Dates, registration steps and the grade-level syllabus are maintained on the official IJIO page — treat third-party summaries as secondary.
Use IJIO as a low-stakes on-ramp: loops, conditionals, variables and problem decomposition transfer well to later text-based coding (and eventually contests like NOI).
Status: SIMCC IJIO page checked 2026-01-26 — eligibility listed as Primary 1–6 and the contest emphasises computational thinking + block programming.
If your family is planning a longer “computing runway” into secondary school, pair IJIO-style logic practice with strong Maths fundamentals (algebra, sequences, graphs) from our IP Maths hub.
Registration quick answer (Singapore): Use the official IJIO page for the current-year registration window, format and syllabus updates: https://simcc.org/ijio/
1 What IJIO is (Singapore context)
- Organiser: Singapore International Math Contests Centre (SIMCC).
- Who it’s for: Primary 1–6 (see the official eligibility).
- What it trains: computational thinking and block programming, with an explicit goal of building foundations that can later transition to text-based coding.
2 What students practise (by grade band)
The official IJIO page publishes a grade-banded syllabus.
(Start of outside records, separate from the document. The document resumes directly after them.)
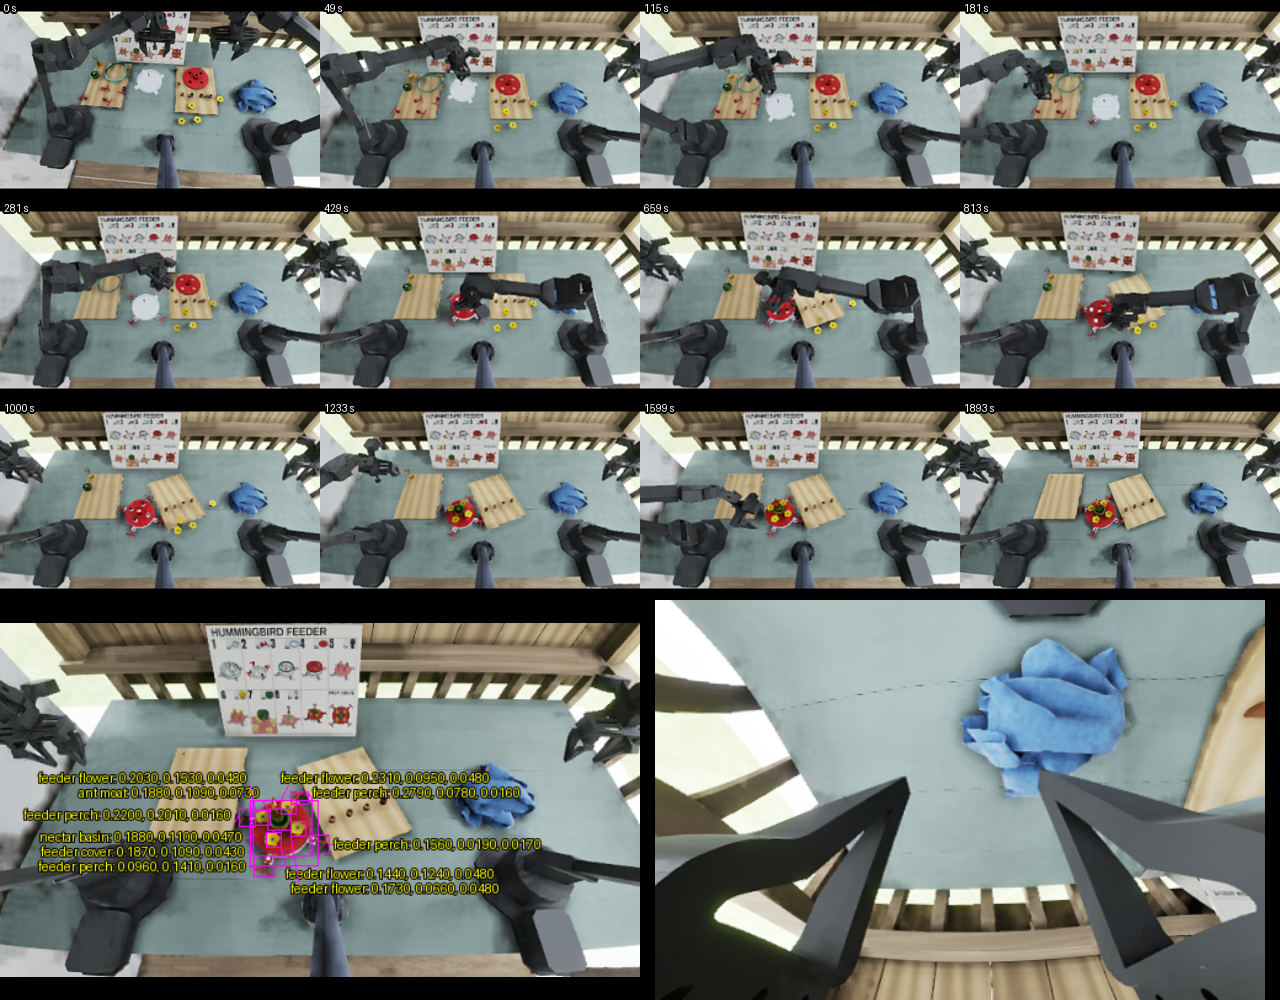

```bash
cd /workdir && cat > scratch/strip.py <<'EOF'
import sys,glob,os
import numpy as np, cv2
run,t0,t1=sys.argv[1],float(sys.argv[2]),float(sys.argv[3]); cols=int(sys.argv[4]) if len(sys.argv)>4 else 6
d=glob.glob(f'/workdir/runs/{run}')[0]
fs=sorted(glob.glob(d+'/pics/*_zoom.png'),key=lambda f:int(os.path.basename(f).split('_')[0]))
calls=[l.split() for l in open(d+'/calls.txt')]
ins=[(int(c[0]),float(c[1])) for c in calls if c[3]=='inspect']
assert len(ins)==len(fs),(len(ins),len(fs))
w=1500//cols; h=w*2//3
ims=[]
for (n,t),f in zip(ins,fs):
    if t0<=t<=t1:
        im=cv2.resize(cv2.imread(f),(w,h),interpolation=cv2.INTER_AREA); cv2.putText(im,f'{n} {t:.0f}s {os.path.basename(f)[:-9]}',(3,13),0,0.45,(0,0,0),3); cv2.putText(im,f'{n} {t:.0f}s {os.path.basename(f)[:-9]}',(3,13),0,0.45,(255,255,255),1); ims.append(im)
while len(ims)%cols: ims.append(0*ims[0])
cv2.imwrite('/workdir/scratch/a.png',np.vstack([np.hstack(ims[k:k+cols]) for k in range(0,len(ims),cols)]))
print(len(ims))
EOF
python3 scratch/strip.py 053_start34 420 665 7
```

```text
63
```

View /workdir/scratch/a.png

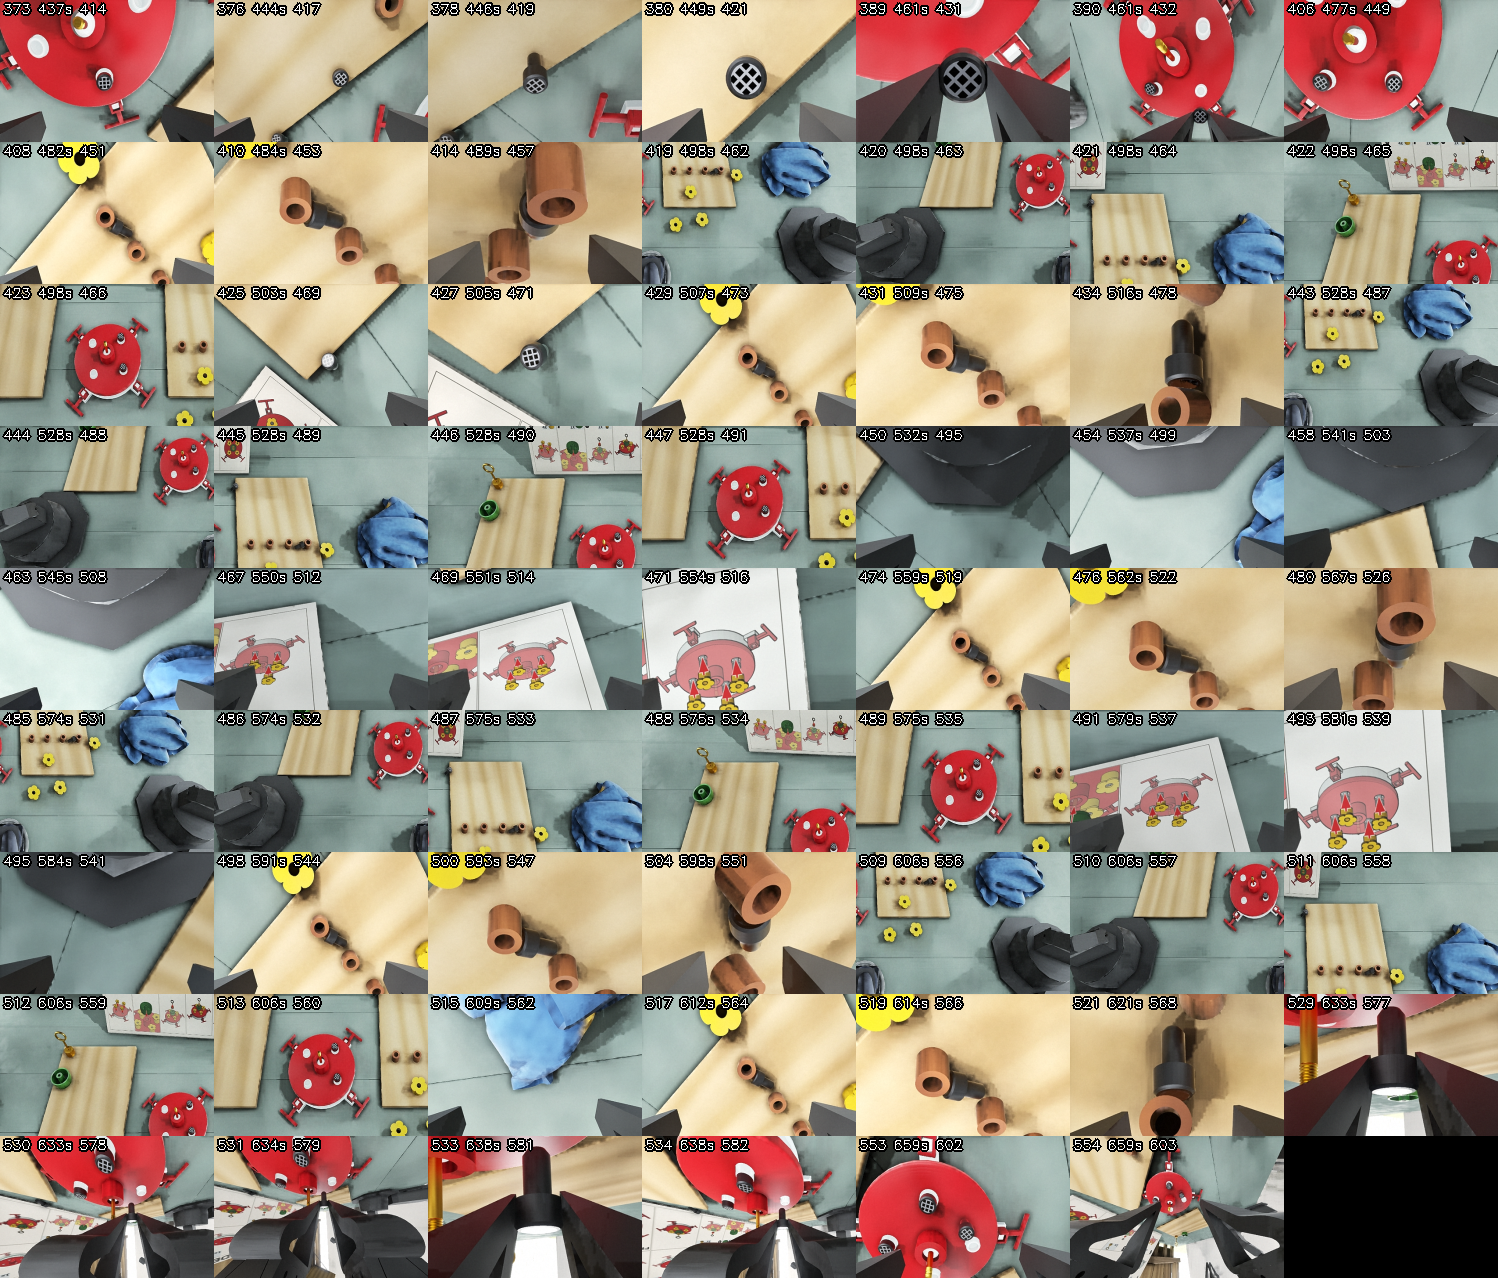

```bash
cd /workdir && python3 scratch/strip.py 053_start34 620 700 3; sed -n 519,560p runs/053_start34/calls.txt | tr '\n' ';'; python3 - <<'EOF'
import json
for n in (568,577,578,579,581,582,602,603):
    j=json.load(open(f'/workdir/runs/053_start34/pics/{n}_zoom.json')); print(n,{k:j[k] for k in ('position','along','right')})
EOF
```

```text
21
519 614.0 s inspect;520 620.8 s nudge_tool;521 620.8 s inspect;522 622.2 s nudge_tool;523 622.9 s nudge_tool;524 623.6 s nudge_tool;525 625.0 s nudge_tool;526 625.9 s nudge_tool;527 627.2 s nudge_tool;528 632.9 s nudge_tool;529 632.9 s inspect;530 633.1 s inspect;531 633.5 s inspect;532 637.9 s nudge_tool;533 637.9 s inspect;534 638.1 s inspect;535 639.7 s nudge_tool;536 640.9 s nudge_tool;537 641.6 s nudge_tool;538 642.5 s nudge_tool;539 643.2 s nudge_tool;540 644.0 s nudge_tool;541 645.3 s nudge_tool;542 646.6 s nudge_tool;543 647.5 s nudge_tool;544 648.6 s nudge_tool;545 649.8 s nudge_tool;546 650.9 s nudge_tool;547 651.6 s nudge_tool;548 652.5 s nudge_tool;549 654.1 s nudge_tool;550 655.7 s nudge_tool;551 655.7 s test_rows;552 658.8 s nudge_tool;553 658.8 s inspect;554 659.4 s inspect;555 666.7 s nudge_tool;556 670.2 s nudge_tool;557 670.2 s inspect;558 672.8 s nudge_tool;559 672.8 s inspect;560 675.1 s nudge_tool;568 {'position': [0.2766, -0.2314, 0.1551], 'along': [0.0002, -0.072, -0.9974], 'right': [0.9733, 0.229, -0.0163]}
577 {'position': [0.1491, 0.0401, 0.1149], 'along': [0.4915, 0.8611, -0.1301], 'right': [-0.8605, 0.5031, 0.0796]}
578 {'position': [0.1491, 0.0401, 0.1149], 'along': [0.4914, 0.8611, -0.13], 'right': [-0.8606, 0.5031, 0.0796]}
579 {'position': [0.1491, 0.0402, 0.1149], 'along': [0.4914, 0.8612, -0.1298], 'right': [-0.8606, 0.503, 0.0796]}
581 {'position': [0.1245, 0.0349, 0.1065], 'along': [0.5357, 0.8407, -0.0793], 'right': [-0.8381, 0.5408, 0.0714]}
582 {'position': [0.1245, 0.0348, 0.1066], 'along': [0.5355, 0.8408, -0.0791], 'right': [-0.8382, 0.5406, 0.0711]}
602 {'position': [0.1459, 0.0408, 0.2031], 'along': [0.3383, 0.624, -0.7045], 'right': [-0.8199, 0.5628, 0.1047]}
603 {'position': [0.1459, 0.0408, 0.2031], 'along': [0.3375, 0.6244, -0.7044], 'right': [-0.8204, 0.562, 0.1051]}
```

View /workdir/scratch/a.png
At a high level:
- Primary 1–2: algorithms / step-by-step instructions, variables and basic conditionals.
- Primary 3–4: iteration (loops), coordinate grids, booleans and structured problem-solving.
- Primary 5–6: data representation themes (e.g., binary), arrays and more complex logic.
Treat these as themes, not a complete checklist — follow the official syllabus for the year your child is entering.
3 A simple 4-week prep plan (no burnout)
- Week 1 (setup + habits): 15–20 min/day of block-coding puzzles; practise writing a clear “plan” before coding.